AMP Capital chief economist Dr Shane Oliver told the same message to Domain last month.

"Stamp duty is a terrible tax, it should be repealed and this is the perfect time to do it," he said.

"The problem with stamp duty is that it’s a massive impost on a single transaction which inhibits economic decision-making in a less-than-optimal way."

Walsh said removing stamp duty would mean first home buyers could purchase sooner because that money would go towards their deposit.

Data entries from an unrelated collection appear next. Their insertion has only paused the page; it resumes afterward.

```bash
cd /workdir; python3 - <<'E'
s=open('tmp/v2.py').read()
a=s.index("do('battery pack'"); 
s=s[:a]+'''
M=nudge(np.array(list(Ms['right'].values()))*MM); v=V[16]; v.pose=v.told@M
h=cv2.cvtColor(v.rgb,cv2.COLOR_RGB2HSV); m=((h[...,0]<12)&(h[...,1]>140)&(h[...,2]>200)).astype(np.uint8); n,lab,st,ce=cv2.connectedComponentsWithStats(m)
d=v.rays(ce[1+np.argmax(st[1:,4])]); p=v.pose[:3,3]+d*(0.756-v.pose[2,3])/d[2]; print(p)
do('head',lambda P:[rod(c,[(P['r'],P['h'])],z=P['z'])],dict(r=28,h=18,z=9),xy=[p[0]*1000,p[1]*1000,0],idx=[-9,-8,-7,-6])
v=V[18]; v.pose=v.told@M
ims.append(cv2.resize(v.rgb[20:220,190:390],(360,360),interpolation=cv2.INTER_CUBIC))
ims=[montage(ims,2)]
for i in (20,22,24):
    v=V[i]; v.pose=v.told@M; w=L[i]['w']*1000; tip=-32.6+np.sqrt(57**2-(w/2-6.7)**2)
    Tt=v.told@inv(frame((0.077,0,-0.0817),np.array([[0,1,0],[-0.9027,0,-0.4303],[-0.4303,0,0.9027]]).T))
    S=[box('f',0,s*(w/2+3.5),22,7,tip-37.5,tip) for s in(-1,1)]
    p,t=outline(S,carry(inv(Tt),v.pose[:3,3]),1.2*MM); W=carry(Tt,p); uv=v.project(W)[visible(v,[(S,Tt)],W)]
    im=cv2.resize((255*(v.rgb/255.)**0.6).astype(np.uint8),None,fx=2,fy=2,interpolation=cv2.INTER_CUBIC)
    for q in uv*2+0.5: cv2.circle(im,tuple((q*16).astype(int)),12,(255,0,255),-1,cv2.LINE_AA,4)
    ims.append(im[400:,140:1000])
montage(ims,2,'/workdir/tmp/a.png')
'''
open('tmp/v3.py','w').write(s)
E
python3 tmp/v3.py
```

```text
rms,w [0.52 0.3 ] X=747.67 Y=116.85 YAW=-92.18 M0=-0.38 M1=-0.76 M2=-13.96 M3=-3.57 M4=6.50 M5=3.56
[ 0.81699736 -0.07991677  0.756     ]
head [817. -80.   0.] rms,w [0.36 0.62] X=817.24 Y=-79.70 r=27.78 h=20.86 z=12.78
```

"For example, in Queensland, the stamp duty on a $500,000 home is about $18,000.

"Say, a would-be buyer had saved $68,000, but no longer needed to pay stamp duty, their purchasing power has increased by a staggering 26 per cent."

However, some experts are against the idea of eliminating stamp duty, arguing it could inflate property prices and put it further out of reach of many Australians.

"If you take stamp duty away, you’re going to take away a massive barrier to entry and increase demand for property," Metropole Property Strategists director Michael Yardney wrote for Yahoo Finance this week.

"This could push property prices higher and create an artificial property bubble as demand soars."

State governments rely heavily on stamp duty for revenue, so how can this income be replaced?

The proposal from most experts who want stamp duty scrapped is an annual land tax.

"How that will look in practice is not clear, but it’s likely to include an annual fee of a few hundred dollars for all property owners based on the rateable value of their land," said Walsh.

"That system would ultimately be more equitable whilst also providing the income that government’s need from year to year."

Yardney said the current system is already fair, and a land tax would punish people who are not in the property market – or who have already paid massive stamp duty.

"If you don’t buy property, you don’t pay it," he wrote of stamp duty.

"It may not be fun, but it is fair.

"Now, rather than a discretionary tax, every single person in Australia is going to end up paying a little extra for broader taxes that bite at everyone’s budget."

Big reforms usually occur in democracies because of a change in government, but this is a unique chance to enact meaningful change without political upheaval, according to Walsh.

"While all of us would prefer that coronavirus never existed, its impact long-term on our society may also include leaving a legacy of a fairer taxation system for everyone."